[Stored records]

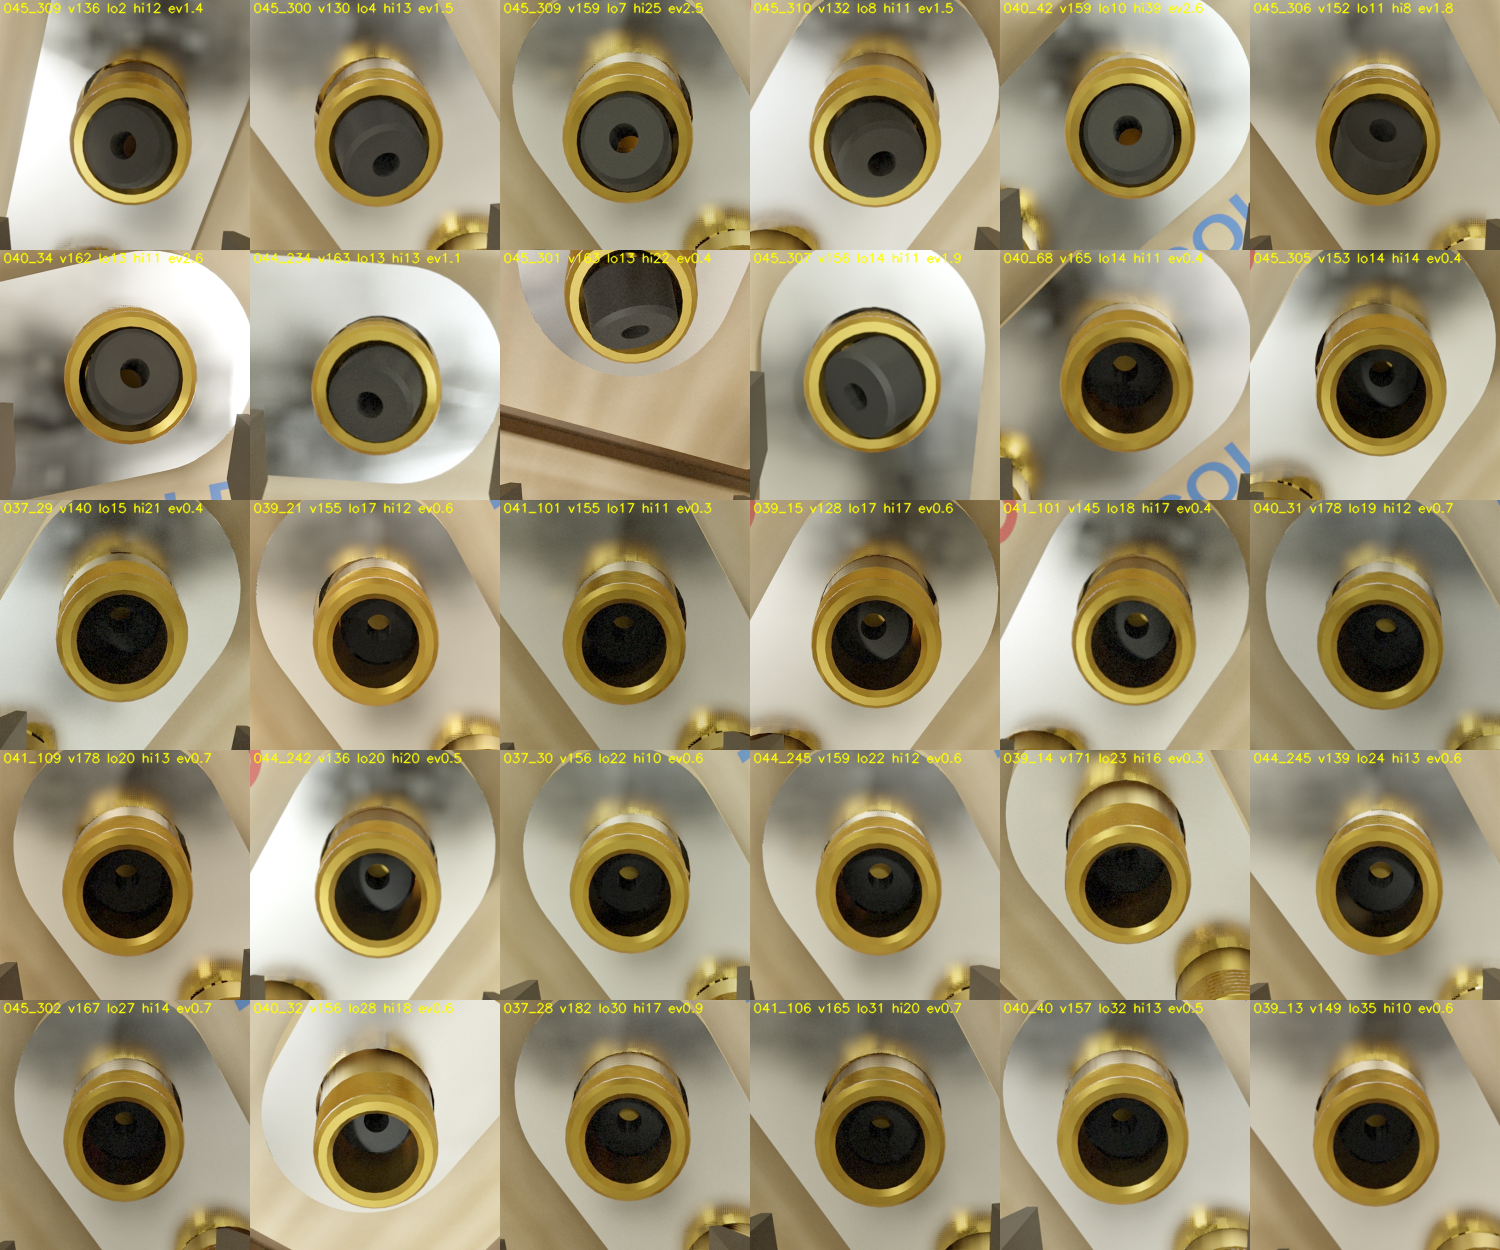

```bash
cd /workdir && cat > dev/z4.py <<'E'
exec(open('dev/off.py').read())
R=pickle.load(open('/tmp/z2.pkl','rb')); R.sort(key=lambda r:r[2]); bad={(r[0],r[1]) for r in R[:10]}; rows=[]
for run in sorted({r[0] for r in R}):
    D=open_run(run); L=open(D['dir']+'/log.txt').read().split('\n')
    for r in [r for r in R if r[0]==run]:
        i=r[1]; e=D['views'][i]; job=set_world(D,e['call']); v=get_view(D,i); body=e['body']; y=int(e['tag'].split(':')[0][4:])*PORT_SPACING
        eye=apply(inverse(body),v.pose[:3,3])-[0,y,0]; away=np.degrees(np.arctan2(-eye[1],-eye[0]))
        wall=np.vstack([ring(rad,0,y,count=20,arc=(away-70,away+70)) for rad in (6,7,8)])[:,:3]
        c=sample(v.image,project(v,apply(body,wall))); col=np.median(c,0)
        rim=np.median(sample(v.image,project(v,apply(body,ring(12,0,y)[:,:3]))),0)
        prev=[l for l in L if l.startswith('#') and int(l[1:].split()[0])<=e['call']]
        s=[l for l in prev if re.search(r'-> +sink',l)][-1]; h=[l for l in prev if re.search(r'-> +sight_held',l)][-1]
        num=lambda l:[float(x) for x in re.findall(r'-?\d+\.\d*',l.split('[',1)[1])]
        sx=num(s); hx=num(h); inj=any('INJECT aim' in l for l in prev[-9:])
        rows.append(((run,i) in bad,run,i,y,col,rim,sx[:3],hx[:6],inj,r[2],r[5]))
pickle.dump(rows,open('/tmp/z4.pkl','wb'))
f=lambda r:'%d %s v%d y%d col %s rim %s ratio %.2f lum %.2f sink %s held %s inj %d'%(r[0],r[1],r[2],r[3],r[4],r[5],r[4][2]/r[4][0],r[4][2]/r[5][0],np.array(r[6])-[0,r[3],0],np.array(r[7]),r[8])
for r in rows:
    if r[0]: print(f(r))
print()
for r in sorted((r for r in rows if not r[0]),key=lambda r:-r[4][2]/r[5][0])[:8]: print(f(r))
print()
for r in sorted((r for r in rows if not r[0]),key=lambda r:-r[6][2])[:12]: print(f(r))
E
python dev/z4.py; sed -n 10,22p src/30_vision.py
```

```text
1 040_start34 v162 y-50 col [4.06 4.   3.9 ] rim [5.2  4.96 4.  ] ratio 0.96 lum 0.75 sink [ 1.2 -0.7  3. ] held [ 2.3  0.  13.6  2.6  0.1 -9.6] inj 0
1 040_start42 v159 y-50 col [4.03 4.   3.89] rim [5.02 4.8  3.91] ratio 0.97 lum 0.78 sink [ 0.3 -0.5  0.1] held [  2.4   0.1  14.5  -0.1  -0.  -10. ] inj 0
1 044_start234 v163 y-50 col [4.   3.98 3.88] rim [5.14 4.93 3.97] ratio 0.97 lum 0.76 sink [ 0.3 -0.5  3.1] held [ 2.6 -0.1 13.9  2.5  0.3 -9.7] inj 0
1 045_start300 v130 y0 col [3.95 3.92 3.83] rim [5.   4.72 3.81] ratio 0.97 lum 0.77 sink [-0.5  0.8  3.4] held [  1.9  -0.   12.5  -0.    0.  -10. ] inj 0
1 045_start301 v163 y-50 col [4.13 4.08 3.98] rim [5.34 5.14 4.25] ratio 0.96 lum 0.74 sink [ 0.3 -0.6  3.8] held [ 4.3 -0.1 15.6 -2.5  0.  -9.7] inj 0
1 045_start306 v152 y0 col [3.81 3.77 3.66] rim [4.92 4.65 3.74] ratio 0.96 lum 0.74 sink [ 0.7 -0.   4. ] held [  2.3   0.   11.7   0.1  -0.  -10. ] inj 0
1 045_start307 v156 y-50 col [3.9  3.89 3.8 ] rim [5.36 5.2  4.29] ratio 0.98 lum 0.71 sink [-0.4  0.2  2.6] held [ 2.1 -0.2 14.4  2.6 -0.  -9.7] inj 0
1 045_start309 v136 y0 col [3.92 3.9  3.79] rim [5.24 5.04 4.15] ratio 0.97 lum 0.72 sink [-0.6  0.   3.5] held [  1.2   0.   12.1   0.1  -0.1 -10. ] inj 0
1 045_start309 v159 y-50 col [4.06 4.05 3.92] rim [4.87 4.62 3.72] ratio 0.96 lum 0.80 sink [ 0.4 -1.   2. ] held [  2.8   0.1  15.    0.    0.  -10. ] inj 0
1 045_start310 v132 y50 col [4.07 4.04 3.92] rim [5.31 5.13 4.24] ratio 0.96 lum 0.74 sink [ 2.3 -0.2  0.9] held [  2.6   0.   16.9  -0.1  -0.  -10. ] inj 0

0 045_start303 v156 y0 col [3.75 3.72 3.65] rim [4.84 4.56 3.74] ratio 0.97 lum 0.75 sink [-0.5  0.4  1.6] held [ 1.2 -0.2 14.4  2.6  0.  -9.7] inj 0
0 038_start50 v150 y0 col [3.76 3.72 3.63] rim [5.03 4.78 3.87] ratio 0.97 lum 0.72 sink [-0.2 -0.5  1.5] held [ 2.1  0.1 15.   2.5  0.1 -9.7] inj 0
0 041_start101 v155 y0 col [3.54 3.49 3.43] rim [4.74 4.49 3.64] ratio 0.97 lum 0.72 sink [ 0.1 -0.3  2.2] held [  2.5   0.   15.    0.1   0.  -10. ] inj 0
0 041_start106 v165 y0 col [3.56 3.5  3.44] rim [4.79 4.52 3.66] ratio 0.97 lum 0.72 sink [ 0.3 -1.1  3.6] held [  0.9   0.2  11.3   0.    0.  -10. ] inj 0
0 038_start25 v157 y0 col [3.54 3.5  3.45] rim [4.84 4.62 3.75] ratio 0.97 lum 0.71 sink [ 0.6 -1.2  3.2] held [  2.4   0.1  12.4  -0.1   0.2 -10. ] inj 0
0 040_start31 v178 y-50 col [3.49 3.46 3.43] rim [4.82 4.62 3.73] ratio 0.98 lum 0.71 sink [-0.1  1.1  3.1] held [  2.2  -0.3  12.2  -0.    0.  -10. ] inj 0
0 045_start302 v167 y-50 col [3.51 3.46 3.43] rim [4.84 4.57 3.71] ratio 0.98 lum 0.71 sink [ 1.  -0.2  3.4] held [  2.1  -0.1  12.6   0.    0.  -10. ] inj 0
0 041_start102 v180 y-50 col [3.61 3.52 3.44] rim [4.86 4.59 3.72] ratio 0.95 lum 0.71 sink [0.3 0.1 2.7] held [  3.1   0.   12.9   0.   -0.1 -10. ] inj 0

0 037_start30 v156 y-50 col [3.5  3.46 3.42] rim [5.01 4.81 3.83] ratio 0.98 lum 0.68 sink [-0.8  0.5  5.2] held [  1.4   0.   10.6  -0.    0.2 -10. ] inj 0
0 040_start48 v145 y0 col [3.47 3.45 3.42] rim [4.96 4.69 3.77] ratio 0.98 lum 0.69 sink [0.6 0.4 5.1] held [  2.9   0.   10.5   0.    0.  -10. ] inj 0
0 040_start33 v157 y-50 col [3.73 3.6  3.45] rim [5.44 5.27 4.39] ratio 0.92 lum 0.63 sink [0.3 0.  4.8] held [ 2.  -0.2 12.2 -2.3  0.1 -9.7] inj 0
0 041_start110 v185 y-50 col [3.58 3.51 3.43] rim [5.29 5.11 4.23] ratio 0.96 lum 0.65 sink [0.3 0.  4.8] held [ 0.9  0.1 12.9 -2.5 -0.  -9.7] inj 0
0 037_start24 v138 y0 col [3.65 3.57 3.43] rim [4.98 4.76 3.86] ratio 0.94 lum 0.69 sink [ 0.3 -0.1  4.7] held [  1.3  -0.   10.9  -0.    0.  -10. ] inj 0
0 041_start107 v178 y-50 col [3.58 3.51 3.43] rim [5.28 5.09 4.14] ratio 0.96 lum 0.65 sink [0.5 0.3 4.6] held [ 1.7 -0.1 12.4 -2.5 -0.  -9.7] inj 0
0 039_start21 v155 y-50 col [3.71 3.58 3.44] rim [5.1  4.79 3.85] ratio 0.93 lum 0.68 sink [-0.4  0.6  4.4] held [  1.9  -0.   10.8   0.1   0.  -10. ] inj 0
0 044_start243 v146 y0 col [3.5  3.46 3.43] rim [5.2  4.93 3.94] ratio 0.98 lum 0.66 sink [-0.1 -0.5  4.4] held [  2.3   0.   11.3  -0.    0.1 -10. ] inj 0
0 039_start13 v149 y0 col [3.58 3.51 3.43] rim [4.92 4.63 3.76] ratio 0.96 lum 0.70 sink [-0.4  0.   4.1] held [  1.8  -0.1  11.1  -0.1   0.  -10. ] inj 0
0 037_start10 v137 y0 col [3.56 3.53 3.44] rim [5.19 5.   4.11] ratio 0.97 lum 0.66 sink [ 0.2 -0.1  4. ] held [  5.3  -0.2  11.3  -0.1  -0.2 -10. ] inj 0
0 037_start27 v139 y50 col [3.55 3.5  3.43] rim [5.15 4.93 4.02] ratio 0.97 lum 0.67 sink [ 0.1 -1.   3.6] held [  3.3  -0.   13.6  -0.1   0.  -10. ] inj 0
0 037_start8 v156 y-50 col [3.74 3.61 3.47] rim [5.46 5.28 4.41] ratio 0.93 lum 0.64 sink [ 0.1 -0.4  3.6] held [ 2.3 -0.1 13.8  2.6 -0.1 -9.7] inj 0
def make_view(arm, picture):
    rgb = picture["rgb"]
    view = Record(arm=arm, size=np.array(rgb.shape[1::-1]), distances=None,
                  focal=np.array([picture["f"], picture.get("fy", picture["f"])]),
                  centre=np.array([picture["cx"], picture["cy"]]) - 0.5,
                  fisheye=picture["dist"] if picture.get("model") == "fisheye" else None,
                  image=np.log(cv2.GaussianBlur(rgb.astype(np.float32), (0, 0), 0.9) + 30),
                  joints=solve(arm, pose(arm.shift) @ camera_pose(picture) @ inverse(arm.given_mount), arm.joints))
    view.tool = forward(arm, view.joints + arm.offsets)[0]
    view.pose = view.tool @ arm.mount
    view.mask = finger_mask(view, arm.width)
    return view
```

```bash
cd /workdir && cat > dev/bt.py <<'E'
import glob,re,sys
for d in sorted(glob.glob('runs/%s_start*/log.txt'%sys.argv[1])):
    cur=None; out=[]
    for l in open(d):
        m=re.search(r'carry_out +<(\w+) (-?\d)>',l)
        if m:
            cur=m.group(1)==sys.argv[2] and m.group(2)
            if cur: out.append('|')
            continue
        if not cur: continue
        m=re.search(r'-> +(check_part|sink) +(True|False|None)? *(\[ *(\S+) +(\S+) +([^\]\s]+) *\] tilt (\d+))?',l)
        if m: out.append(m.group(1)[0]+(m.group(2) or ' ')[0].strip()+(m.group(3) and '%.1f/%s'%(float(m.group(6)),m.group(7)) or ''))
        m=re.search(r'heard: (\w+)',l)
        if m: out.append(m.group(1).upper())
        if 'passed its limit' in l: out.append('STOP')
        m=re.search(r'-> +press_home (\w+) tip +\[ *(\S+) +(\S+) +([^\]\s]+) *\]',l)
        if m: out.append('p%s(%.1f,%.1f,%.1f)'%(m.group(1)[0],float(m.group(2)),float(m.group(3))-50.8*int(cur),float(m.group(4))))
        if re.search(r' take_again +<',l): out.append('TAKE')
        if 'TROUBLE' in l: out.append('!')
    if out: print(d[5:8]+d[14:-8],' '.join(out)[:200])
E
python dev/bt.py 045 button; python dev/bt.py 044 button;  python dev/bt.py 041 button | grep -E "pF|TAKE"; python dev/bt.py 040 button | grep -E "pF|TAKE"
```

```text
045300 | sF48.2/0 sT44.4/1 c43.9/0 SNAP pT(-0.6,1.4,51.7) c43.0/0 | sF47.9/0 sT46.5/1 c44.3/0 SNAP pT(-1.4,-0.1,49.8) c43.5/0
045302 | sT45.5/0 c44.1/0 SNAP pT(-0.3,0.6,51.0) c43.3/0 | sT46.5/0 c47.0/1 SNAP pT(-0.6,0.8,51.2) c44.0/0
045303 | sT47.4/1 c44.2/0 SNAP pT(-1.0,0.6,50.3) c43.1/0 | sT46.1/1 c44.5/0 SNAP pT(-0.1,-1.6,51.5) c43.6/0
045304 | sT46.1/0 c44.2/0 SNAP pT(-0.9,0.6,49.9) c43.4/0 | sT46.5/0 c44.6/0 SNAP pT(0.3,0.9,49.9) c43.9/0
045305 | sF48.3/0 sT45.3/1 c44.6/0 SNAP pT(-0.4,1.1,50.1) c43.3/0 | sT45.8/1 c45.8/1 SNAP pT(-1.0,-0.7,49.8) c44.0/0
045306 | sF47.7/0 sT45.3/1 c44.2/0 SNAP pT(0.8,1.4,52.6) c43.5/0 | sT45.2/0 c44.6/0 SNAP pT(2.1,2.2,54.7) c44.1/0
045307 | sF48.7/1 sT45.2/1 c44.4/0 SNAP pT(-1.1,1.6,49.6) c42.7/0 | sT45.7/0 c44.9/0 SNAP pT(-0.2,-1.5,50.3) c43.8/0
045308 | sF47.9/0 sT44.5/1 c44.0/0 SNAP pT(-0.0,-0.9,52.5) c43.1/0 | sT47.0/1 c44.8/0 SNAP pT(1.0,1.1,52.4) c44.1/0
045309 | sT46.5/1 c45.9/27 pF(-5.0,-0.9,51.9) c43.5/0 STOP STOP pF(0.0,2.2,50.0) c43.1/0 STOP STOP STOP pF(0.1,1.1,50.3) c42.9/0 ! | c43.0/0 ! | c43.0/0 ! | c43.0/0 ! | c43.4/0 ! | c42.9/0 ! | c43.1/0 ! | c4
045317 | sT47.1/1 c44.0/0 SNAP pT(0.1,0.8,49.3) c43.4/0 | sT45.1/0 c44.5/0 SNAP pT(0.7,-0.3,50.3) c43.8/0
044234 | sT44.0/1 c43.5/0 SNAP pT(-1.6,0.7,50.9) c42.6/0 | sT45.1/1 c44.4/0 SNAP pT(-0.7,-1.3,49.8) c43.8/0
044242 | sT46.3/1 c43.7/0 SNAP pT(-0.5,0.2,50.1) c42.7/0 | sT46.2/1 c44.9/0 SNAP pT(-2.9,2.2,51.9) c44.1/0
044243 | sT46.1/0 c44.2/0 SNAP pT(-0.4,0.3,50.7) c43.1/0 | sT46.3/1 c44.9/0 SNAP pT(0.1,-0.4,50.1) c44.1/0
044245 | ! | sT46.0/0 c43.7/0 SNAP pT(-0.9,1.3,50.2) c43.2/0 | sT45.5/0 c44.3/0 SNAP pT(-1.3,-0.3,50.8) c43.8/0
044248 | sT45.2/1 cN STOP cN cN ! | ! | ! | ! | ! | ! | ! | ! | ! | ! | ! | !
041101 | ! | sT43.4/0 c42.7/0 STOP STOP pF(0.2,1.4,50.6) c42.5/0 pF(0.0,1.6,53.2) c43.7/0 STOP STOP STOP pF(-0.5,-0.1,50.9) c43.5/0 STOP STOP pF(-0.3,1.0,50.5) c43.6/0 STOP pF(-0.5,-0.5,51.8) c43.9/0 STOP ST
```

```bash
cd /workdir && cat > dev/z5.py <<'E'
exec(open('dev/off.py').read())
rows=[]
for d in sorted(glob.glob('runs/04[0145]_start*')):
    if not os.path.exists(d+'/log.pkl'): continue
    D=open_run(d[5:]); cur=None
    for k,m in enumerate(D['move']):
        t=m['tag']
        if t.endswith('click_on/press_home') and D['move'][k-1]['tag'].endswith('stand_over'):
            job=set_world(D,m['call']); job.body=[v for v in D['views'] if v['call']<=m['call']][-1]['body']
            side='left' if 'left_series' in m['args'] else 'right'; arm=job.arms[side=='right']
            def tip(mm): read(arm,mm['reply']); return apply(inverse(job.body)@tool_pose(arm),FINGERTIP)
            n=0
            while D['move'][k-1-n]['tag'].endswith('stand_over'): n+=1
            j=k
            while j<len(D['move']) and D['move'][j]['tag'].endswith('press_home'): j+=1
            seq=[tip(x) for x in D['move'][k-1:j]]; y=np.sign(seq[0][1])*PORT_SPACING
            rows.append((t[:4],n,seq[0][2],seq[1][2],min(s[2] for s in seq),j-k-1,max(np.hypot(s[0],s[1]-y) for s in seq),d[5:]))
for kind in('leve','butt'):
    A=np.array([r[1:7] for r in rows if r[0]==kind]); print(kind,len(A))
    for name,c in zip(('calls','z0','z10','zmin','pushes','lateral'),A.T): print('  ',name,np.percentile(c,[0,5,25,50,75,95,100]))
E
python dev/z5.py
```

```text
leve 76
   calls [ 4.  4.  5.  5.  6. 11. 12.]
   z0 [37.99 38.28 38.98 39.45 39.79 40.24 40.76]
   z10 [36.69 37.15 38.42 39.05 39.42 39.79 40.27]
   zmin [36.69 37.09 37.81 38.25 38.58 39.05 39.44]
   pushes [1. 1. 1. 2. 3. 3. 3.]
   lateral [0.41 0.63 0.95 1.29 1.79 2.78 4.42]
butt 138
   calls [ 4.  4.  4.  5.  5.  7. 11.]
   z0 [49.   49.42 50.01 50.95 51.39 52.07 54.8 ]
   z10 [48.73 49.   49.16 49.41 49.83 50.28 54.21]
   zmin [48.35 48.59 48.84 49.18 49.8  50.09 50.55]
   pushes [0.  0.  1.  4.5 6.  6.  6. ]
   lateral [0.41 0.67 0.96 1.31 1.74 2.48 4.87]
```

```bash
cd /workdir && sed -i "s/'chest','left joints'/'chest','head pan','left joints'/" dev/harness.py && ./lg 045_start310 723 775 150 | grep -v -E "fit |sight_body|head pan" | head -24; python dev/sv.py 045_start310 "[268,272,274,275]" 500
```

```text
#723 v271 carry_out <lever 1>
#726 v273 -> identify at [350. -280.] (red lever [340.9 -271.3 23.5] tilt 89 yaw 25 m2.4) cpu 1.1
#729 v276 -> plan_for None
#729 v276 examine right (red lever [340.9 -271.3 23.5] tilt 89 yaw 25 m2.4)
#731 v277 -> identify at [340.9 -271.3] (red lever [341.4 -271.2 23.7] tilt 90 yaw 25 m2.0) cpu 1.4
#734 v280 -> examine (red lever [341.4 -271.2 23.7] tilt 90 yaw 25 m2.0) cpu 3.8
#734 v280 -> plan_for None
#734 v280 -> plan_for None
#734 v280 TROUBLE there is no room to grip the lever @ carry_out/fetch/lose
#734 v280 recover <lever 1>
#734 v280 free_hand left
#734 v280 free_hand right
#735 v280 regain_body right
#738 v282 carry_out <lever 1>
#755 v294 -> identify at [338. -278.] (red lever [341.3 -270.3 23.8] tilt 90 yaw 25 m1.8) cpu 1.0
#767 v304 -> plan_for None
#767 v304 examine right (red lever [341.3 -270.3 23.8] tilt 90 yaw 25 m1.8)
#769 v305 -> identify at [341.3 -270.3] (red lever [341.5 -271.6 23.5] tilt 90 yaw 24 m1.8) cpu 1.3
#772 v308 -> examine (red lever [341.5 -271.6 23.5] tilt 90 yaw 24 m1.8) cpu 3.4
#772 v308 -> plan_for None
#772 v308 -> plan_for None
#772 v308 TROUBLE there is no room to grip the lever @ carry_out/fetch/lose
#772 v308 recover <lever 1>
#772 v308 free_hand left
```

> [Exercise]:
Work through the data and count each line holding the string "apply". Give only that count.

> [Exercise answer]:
4